Lublin, Biała P.: Rozboje
Data publikacji 01.12.2006
Policjanci zatrzymują nieletnich do napadów rabunkowych
Pobiły dziewczynę, żeby zabrać jej telefon
Wczoraj na ul. Elektrycznej cztery nieletnie napadły na 14-letnią dziewczynę, pobiły ją i ukradły telefon komórkowy.
Około 17.30 w czasie dyskoteki odbywającej się w jednej ze szkół do 14-letniej Alicji M. podeszły dwie dziewczyny uczące się w tej samej co ona szkole i używając siły wyprowadziły ją z budynku. Na dworze dołączyły do nich kolejne dwie nieznane Alicji M. dziewczyny. Współdziałając napastniczki pobiły nieletnią i siłą odebrały jej telefon komórkowy.
Policjanci zatrzymali 13-letnią Patrycję Z. i 15-letnią Aleksandrę K.
Jak ustalili policjanci kradzież była przez dziewczyny zaplanowana. Wiedziały, że napadnięta posiada telefon, na którym im zależało i postanowiły dokonać jego zaboru.
Nieletnimi sprawczyniami zajmie się teraz Wydział Rodzinny i Nieletnich Sądu Rejonowego w Lublinie.
Z kolei policjanci z Białej Podlaskiej zatrzymali dwóch nieletnich, którzy w celu rabunkowym napadli na mężczyznę, narzucając mu na głowę worek.
Zatrzymani to 16-letni Sebastian W. oraz jego 14-letni kolega Dawid N. , obaj są mieszkańcami gminy Leśnej Podlaskiej.

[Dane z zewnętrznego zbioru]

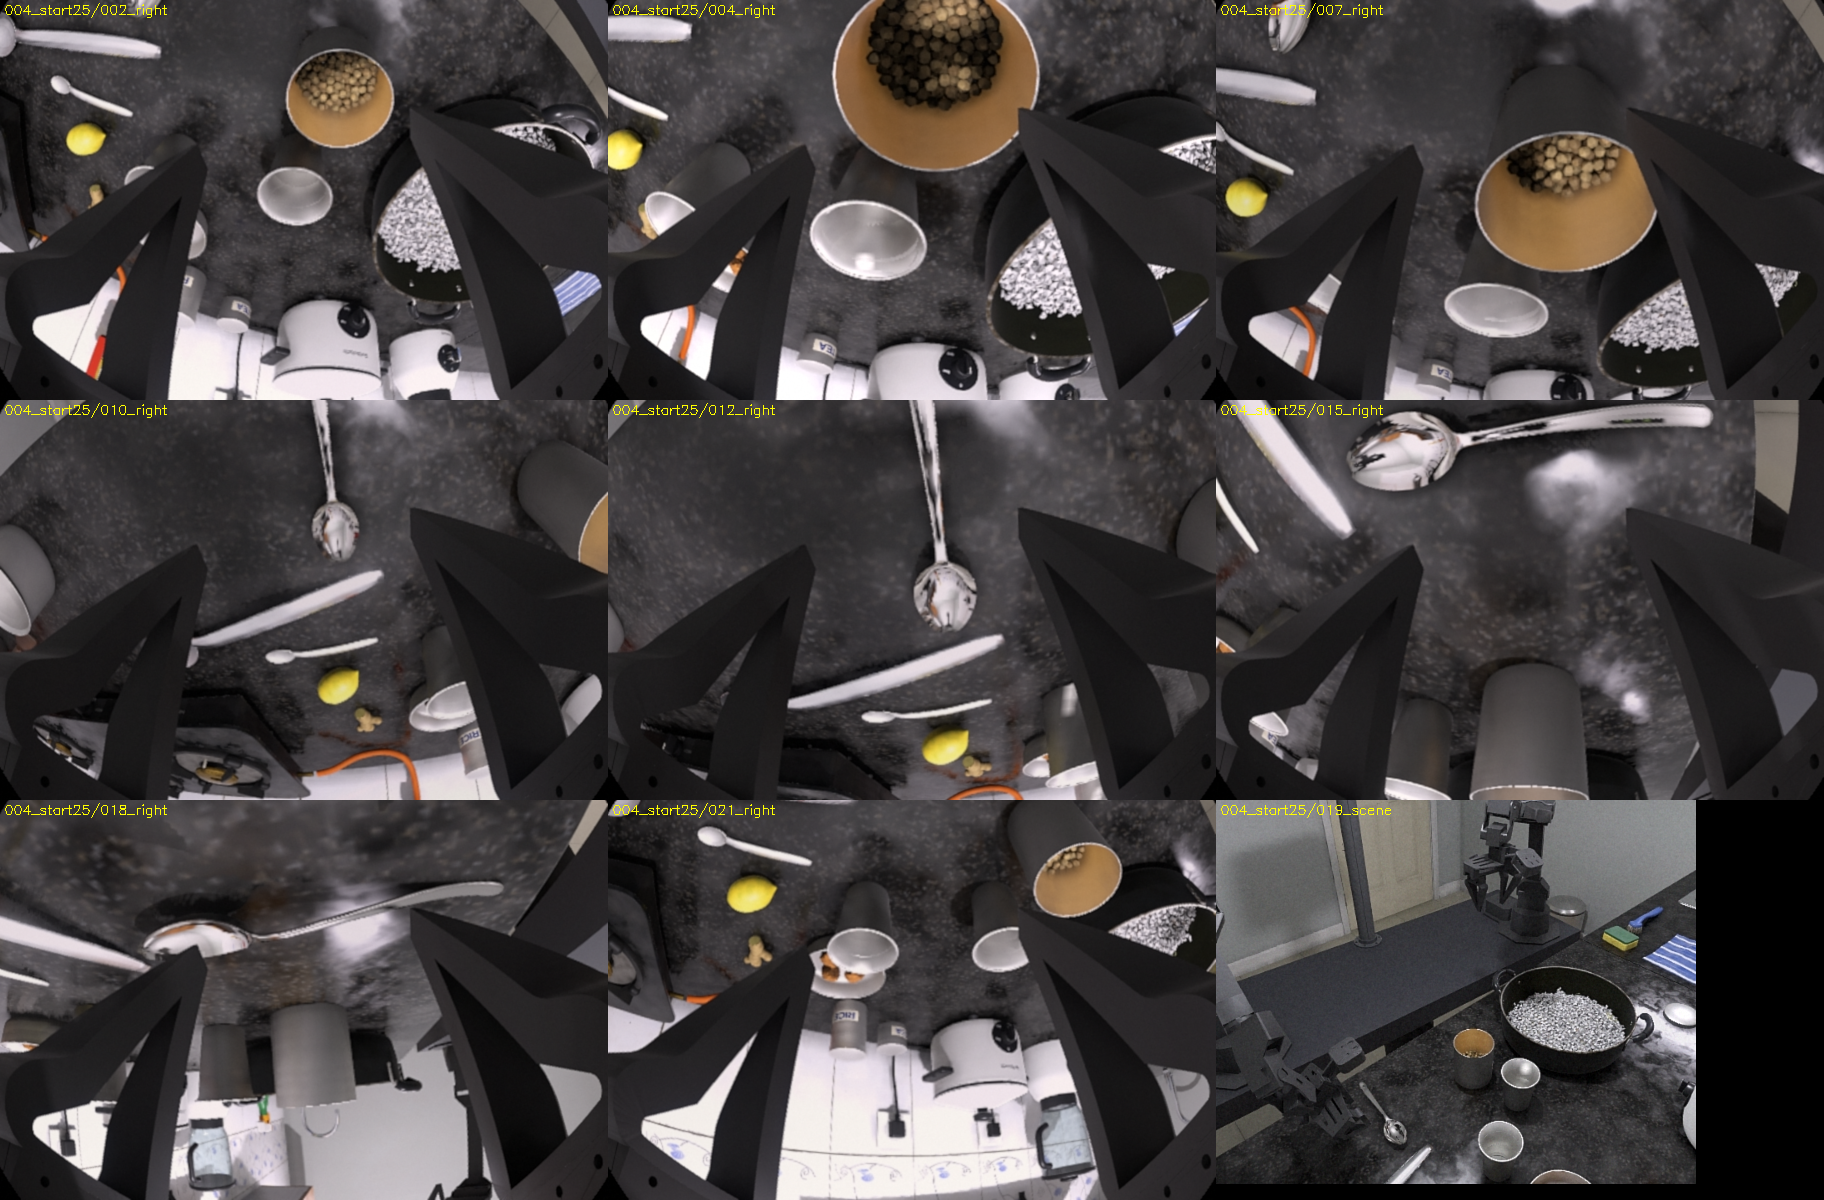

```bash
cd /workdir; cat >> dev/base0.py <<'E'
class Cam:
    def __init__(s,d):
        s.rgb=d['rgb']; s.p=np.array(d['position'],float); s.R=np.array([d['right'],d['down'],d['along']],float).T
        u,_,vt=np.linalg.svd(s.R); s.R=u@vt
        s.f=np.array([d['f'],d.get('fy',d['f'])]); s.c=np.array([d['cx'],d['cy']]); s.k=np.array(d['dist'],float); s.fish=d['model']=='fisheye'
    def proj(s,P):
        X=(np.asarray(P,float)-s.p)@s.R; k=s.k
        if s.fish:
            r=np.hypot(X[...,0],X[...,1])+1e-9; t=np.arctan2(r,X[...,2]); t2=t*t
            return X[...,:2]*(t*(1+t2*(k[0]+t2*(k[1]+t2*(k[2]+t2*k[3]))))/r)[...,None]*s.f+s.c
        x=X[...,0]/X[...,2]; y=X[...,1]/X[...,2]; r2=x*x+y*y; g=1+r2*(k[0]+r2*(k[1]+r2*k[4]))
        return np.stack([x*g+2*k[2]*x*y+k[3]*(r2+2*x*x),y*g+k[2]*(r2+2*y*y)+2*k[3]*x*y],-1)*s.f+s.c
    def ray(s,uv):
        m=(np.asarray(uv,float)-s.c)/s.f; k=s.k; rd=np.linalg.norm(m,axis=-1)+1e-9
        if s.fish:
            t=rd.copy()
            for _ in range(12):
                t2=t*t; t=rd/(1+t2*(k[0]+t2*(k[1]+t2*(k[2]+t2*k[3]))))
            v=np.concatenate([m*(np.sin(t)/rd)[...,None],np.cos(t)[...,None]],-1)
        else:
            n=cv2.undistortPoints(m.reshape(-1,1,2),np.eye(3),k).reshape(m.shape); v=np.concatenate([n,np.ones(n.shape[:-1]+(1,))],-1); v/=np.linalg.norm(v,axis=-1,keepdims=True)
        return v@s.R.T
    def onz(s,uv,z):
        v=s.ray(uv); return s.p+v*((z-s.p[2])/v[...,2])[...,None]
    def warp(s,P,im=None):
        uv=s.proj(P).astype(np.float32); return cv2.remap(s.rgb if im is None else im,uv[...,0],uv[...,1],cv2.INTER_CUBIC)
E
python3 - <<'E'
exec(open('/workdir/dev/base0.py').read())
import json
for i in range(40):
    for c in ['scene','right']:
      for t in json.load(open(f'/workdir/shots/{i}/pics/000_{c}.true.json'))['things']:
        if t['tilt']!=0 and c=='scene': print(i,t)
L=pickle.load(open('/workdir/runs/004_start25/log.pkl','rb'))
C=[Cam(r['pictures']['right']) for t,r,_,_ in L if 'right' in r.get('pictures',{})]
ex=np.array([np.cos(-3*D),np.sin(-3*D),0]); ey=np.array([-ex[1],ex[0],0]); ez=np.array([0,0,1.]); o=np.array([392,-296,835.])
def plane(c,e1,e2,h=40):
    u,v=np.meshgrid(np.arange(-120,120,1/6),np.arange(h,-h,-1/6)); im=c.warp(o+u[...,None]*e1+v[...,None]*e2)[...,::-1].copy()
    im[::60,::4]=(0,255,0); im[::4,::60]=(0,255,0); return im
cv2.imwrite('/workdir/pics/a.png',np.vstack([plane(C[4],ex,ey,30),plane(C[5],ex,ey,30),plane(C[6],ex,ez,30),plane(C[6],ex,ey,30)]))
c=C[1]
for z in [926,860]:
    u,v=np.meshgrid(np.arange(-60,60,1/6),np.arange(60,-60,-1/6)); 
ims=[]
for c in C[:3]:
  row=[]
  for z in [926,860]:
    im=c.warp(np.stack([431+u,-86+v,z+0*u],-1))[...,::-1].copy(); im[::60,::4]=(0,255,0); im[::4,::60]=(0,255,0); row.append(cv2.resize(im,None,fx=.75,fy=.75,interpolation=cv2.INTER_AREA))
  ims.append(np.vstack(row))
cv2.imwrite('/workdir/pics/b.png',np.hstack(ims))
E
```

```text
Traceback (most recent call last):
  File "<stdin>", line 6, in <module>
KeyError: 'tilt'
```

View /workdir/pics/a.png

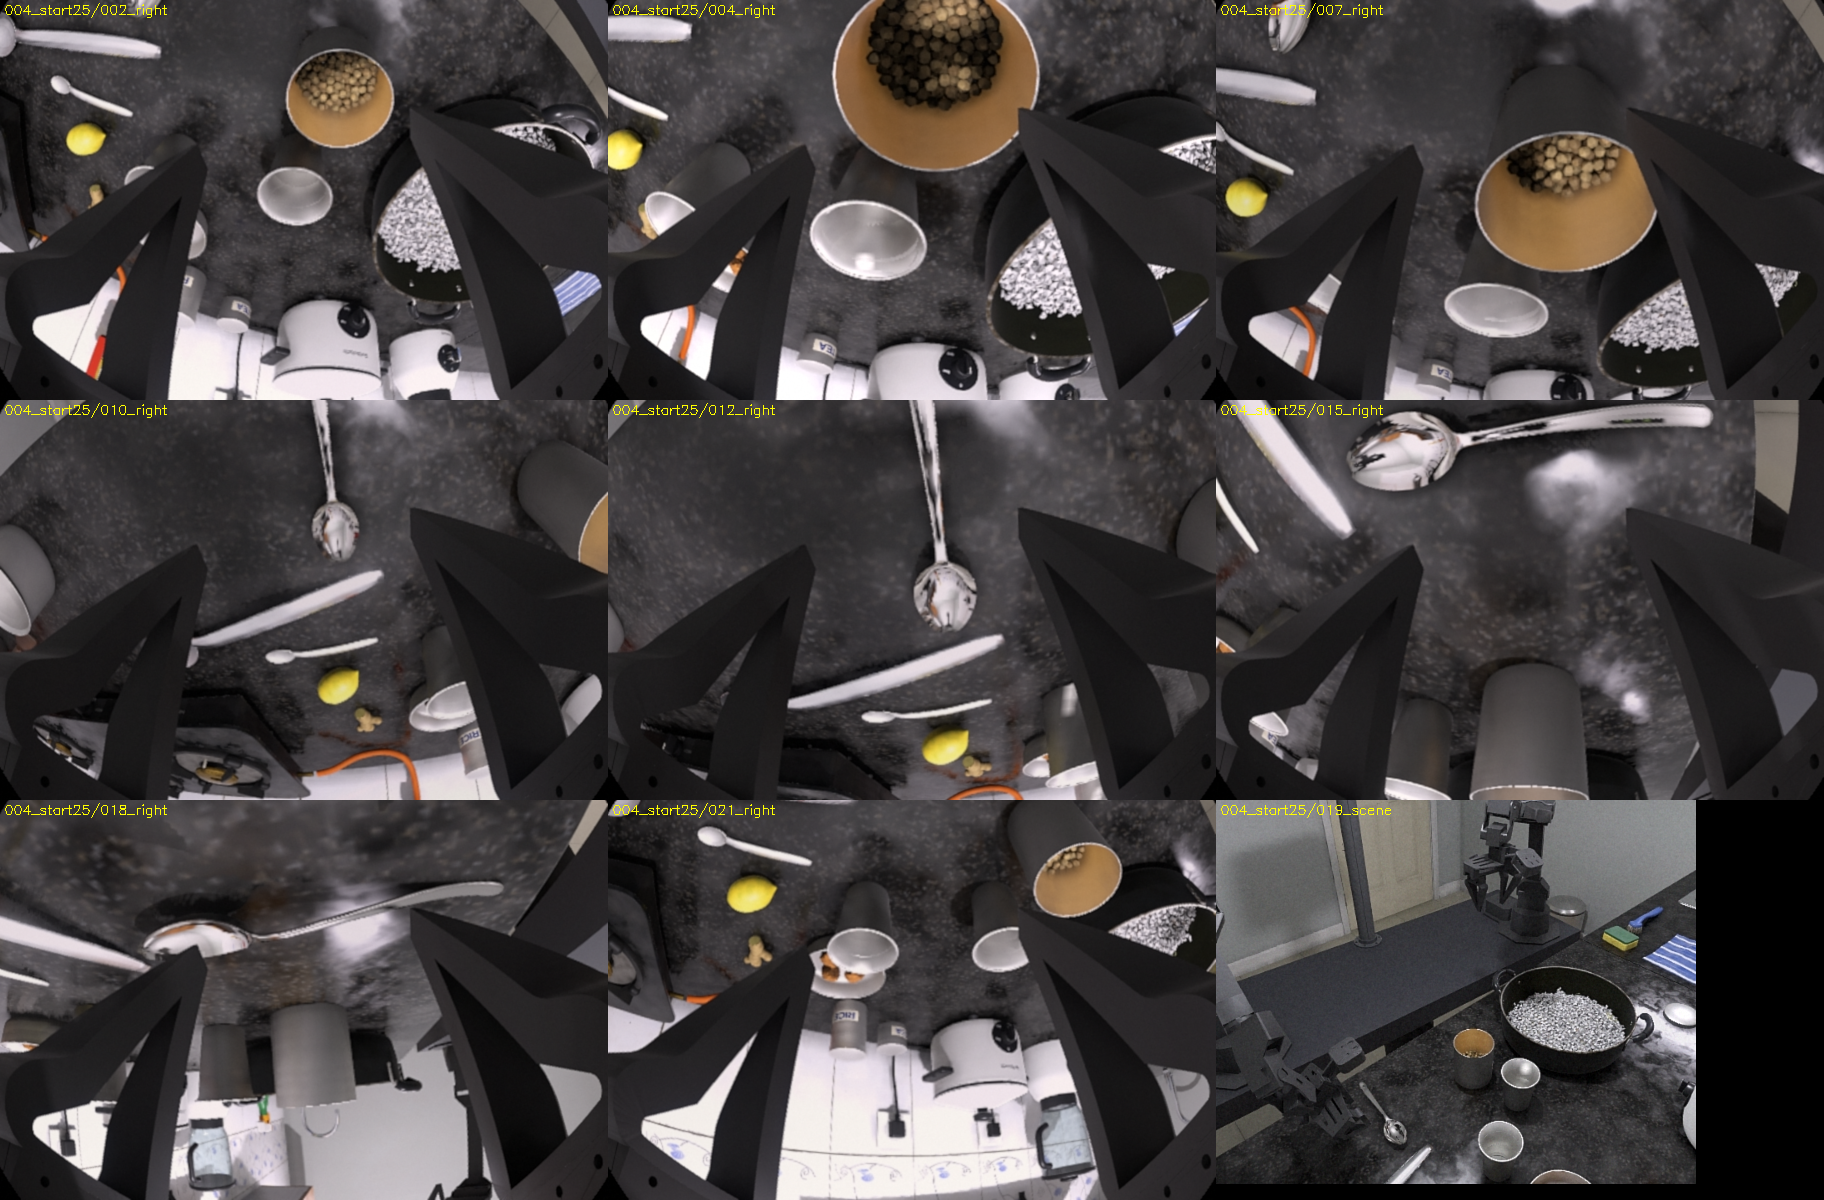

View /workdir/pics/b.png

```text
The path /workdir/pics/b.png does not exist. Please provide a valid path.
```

Do zdarzenia doszło wieczorową porą. 42-letni mieszkaniec gm. Leśna Podlaska wracał z zakupów zrobionych w miejscowym sklepie. Droga do domu wiodła przez polną nieoświetloną ścieżkę. Mężczyzna szedł sam. W pewnym momencie dobiegło do niego dwóch młodych chłopców, zarzucając mu na głowę worek i przewracając na ziemię. Mężczyzna próbował wyrwać się oprawcom, lecz bezskutecznie. W momencie gdy jeden z nich przytrzymywał poszkodowanego, drugi przeszukiwał kieszenie jego ubrania. Z kieszeni kurtki wyciągnął 180 złotych. Z tym łupem leżącego na ziemi 42-latka pozostawili i uciekli.
Jak ustalili policjanci, rozbój nastolatków na mężczyźnie nie był przypadkowy. Chłopcy znali swoją ofiarę, ponieważ wszyscy byli mieszkańcami tej samej miejscowości. Sprawcy wiedzieli, że 42-latek często robi zakupy w tym sklepie i jaką kwotą przeważnie dysponuje. Tego dnia chłopcy także byli w sklepie. Widzieli, jak mężczyzna płaci za zakupy i chowa resztę pieniędzy, więc postanowili go śledzić. W momencie gdy ten znalazł się w odludnym miejscu, wykorzystali moment i go napadli.
Obaj nieletni zostali oddani pod opiekę rodzicom. Teraz o ich losie zadecyduje Sąd Rodzinny i Nieletnich.